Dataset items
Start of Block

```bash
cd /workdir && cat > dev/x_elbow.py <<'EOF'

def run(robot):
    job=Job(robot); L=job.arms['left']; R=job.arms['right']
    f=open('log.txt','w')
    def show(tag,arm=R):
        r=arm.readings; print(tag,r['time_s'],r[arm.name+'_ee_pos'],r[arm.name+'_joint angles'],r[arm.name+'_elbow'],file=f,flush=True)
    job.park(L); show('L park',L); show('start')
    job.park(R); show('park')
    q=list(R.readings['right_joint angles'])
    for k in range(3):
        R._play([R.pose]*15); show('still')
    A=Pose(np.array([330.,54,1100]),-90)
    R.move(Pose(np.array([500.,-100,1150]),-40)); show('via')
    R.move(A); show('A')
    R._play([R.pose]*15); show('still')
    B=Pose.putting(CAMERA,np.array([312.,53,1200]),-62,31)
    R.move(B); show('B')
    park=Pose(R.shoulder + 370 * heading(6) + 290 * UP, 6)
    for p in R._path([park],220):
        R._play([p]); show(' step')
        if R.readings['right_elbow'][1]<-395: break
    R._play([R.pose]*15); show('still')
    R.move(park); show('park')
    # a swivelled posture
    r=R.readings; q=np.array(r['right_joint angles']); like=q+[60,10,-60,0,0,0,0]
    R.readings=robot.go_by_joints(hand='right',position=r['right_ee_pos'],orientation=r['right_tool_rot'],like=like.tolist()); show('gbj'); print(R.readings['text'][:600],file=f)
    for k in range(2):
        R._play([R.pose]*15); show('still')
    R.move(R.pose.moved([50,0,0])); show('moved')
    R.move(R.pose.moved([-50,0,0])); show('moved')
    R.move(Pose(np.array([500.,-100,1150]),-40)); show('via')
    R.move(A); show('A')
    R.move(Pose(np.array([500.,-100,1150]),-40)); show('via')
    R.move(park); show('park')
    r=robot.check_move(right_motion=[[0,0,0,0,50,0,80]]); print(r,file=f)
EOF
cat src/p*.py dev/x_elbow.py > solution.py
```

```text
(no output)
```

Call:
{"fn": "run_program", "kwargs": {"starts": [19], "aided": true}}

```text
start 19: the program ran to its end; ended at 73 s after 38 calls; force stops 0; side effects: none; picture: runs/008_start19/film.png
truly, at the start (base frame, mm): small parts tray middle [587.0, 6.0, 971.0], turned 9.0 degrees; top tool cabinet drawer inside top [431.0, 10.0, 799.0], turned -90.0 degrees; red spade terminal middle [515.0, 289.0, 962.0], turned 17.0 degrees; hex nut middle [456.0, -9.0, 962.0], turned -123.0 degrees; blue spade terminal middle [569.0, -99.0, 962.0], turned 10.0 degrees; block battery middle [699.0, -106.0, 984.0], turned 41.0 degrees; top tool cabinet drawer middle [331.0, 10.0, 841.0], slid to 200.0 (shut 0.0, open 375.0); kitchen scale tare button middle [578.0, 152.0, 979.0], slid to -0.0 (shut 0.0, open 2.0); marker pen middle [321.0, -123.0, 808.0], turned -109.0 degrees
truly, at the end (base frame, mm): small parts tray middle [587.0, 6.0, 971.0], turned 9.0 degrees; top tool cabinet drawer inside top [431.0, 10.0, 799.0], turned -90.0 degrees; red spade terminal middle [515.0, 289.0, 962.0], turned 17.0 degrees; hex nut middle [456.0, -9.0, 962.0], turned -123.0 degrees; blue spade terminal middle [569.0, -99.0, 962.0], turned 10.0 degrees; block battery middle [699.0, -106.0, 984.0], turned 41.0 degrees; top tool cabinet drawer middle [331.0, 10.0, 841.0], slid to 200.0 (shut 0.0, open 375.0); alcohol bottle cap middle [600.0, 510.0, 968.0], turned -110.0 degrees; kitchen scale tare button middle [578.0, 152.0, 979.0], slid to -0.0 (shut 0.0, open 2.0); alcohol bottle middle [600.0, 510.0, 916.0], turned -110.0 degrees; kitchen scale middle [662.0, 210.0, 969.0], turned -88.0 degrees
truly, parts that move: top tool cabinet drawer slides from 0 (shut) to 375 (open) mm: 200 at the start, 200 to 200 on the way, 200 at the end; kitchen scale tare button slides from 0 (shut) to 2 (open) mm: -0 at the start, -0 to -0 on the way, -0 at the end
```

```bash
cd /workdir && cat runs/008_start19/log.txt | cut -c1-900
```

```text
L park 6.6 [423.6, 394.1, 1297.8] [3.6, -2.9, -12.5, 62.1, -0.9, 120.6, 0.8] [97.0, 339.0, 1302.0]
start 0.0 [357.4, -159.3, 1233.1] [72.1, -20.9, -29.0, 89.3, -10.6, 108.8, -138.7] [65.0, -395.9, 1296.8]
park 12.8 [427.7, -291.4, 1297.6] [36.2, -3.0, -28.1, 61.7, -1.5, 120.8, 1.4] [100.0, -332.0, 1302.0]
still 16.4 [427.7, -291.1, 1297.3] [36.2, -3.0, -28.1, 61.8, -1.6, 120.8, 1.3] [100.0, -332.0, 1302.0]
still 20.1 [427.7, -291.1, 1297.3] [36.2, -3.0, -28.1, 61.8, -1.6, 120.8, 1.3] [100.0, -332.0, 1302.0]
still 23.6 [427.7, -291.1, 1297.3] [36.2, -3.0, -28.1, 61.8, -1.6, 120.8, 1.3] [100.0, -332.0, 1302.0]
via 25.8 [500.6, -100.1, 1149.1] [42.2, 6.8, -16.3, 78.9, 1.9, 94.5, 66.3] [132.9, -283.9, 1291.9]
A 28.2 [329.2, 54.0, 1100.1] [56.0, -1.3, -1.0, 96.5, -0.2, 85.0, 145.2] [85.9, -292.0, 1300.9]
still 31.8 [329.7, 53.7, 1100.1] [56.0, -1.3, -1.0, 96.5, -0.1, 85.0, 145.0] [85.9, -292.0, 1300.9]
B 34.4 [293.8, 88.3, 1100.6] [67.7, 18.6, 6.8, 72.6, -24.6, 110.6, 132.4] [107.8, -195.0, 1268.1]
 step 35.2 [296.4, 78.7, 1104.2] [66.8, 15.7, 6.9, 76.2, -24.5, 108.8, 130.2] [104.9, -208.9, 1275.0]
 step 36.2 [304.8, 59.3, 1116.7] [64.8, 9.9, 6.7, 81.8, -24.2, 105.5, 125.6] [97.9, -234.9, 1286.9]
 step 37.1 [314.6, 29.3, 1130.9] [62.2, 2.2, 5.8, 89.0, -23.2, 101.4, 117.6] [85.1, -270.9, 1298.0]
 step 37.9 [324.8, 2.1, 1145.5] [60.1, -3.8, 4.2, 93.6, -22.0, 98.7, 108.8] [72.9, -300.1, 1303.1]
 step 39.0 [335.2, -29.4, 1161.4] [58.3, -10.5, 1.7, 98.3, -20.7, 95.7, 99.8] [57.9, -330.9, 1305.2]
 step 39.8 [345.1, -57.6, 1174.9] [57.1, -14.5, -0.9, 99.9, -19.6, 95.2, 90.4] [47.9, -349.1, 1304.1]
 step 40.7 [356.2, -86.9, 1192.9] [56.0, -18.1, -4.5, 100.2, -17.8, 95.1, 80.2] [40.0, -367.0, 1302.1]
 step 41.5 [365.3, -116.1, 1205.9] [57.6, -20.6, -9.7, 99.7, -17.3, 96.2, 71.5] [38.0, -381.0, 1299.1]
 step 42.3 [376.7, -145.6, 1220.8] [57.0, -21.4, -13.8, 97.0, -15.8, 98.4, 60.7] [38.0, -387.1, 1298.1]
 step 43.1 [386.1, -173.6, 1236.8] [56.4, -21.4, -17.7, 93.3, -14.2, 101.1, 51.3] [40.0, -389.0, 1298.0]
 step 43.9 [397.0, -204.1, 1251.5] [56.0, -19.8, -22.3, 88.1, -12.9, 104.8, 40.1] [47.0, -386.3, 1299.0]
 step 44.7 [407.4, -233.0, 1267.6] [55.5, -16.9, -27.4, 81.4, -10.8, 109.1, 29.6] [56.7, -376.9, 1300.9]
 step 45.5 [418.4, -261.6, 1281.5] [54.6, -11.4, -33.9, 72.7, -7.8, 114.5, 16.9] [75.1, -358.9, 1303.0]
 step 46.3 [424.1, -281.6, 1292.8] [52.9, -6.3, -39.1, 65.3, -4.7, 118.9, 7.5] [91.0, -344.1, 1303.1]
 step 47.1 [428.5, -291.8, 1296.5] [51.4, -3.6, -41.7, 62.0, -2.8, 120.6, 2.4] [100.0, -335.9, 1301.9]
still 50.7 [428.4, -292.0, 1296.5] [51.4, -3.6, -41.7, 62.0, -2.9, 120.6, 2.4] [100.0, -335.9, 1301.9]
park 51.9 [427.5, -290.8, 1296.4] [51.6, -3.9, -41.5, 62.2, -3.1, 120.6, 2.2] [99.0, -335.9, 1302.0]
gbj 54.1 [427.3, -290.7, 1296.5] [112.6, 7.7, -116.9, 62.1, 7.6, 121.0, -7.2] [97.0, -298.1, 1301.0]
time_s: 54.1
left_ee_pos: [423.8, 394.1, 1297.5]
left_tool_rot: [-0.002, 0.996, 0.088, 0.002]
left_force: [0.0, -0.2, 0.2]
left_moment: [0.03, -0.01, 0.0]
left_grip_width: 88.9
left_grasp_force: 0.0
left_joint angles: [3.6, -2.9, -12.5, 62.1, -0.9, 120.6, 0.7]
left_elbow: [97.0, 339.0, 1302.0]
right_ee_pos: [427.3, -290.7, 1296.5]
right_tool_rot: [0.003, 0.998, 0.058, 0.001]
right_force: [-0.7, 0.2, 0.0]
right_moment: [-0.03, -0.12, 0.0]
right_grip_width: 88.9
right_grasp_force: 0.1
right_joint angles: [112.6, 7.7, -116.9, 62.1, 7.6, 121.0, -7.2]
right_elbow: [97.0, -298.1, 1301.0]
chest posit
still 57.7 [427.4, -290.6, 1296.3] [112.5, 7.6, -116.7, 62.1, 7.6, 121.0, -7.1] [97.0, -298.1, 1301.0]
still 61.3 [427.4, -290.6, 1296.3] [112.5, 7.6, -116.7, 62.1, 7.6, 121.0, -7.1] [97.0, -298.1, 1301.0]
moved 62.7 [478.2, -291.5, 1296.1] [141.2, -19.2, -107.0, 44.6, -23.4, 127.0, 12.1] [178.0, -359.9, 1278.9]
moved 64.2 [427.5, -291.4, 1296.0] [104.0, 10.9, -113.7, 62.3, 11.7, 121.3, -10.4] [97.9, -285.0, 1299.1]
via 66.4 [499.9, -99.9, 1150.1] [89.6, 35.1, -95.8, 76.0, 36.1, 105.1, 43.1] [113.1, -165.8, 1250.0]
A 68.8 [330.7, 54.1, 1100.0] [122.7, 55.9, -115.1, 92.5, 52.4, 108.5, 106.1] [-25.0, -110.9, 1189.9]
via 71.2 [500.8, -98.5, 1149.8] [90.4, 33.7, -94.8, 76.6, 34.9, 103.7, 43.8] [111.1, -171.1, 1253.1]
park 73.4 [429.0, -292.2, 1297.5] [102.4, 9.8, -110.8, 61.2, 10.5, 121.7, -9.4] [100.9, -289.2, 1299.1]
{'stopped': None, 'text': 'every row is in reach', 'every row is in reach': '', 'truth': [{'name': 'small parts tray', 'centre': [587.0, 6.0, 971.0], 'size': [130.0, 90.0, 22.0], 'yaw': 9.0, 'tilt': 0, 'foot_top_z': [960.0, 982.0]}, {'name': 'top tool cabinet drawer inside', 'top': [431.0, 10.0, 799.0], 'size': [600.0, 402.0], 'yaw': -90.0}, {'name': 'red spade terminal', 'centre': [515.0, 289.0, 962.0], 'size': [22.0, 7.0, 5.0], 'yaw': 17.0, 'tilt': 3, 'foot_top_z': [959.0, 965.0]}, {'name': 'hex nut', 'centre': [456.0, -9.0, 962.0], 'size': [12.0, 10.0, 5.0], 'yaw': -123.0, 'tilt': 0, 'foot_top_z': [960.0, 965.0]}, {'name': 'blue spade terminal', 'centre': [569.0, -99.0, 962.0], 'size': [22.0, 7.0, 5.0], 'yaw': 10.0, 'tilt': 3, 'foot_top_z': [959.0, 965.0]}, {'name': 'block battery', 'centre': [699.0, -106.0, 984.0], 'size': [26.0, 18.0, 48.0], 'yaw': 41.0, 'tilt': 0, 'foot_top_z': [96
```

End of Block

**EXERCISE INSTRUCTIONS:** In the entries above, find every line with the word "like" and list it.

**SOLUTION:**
    r=R.readings; q=np.array(r['right_joint angles']); like=q+[60,10,-60,0,0,0,0]
    R.readings=robot.go_by_joints(hand='right',position=r['right_ee_pos'],orientation=r['right_tool_rot'],like=like.tolist()); show('gbj'); print(R.readings['text'][:600],file=f)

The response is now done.